Favorable FX Rates

The author is an analyst of KB Securities. He can be reached at seongjin.kang@kbfg.com. -- Ed.

 

Internal/external catalysts behind earnings surprise; operating conditions may worsen in 2H22

— 2Q22 OP came in far above the market consensus, as production normalized quickly despite the chip shortage while external factors, especially FX rates, were favorable. That said, we believe operating conditions could worsen in 2H22. 

2Q22 OP of KRW2.98tn beats consensus by 32.6% on favorable FX rates, fading chip shortage

— HMC posted 2Q22 OP of KRW2.98tn (+58.0% YoY, +54.5% QoQ), beating the consensus/KB estimate by 32.6%/9.9%. OP jumped KRW1.16tn YoY largely on an uptick in contribution margin per unit (+KRW914.9bn from ASP increase; +KRW641.0bn from FX rate).

— We estimate contribution margin per unit (ASP – variable cost per unit) at KRW8.06mn (+KRW1.57mn YoY/+KRW0.35mn QoQ). ASP (automobile sales ÷ wholesale unit sales excl. China) reached KRW30.36mn (+KRW3.92mn YoY/+KRW1.84mn QoQ). Variable cost per unit came in at KRW223.0mn (+KRW2.36mn YoY/+KRW1.49mn QoQ). Costs appear to have increased because of the overall rise in raw material prices and ongoing chip shortage.

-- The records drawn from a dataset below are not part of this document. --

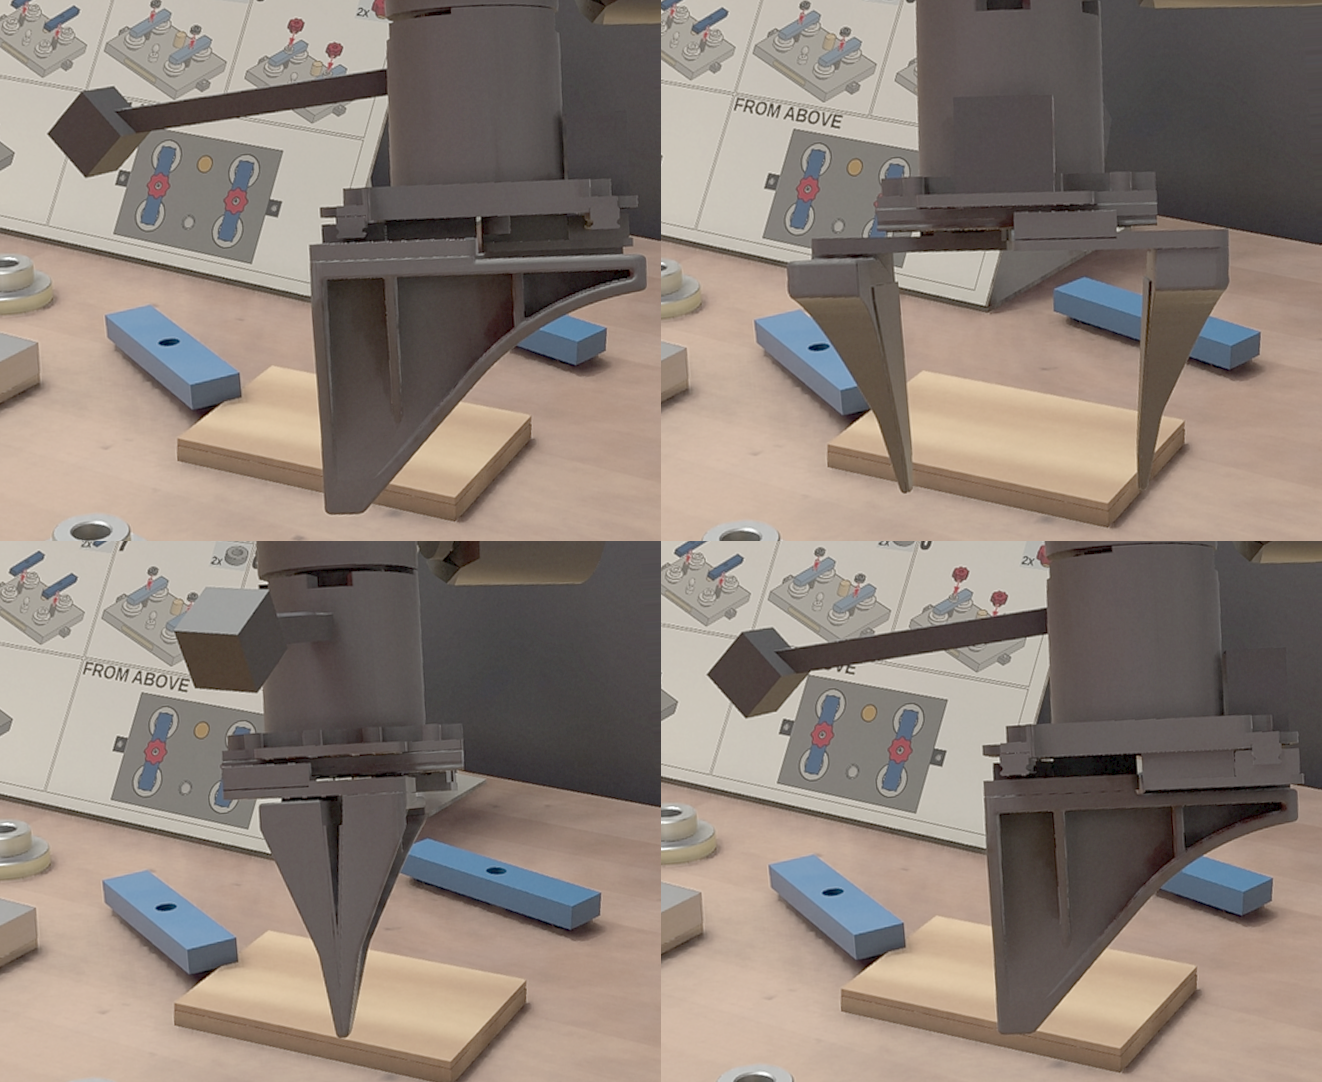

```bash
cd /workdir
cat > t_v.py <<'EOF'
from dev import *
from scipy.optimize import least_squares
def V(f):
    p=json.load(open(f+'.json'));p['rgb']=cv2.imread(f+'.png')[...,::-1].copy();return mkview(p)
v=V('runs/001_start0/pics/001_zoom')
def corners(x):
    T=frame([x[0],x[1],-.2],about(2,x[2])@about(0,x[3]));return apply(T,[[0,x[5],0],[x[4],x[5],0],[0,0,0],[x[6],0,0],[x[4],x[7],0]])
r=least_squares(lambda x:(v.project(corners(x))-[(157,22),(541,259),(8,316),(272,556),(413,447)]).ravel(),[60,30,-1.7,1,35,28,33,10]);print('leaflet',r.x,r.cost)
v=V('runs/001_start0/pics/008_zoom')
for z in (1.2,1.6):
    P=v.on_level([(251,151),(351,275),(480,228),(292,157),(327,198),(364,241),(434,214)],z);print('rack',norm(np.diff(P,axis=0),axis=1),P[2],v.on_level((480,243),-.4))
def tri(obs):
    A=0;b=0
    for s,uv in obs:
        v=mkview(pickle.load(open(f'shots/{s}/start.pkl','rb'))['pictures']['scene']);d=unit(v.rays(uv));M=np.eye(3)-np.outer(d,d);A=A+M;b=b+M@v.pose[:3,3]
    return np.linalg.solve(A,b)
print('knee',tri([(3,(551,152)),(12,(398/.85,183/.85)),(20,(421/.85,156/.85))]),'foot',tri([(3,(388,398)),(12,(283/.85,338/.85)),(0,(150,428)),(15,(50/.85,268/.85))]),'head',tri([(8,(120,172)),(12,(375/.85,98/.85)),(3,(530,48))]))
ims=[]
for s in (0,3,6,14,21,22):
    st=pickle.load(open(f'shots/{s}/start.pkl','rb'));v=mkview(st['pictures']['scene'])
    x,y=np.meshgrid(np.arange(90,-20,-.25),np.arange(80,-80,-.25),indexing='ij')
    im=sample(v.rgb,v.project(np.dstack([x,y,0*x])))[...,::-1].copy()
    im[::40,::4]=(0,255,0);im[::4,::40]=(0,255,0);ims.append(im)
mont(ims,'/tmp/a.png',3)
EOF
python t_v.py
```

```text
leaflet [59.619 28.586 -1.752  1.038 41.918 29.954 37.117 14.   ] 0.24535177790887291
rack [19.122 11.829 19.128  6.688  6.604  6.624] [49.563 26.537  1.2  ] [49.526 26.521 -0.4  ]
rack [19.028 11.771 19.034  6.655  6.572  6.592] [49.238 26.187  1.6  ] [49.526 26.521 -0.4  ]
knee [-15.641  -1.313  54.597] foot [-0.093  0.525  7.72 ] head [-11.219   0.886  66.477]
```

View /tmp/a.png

— In terms of the KRW1.57mn YoY increase in contribution margin per unit, KRW0.68mn appears to have been from FX rates. In fact, favorable FX rates resulted in OP improvement of KRW641.0bn YoY. USD and CAD appreciation as well as TRY depreciation seem to have benefited HMC. The remaining KRW.088mn increase in contribution margin per unit seems to have come from reduced purchasing incentives (due to lower competition) and increased unit sales weighting for SUVs (+5.1pp YoY) and Genesis vehicles (+0.1pp YoY).

— Unit sales normalization also contributed to the robust earnings. Since the chip shortage began in 3Q21, unit sale fluctuations had caused OP erosion. In 2Q22, however, global unit sales (excl. China) inched up 0.3% YoY. We attribute this to flexible production capacity distribution among car segments and active communication with chip suppliers and car dealers.

— Overall, the 2Q22 earnings surprise was the result of internal competitiveness (e.g., normalized production amid chip shortage) and favorable external conditions (e.g., FX rates). 

Setbacks caused by chip shortage mostly addressed; QoQ unit sales decline typical in 3Qs; macro changes should be monitored closely

— Operating conditions may deteriorate in 2H22 vs. 2Q22.

— Unit sales may deteriorate QoQ in 3Q22, though 2Q22 unit sales were flat YoY and setbacks caused by the chip shortage have mostly been addressed. We expect seasonal factors to cause unit sales to vary, as 3Q ex-factory shipments and wholesale unit sales typically decline QoQ because of summer vacation.

— Macro changes should be monitored closely. Any residual cost pressure from 1H22 will likely be factored into 2H22 while the Russia-Ukraine war and COVID-related measures remain threats to supply chains. Also, potential inflation and the slowing economy may hinder consumer spending while rising interest rates may undermine unit sales and add to loss provisions at Finance.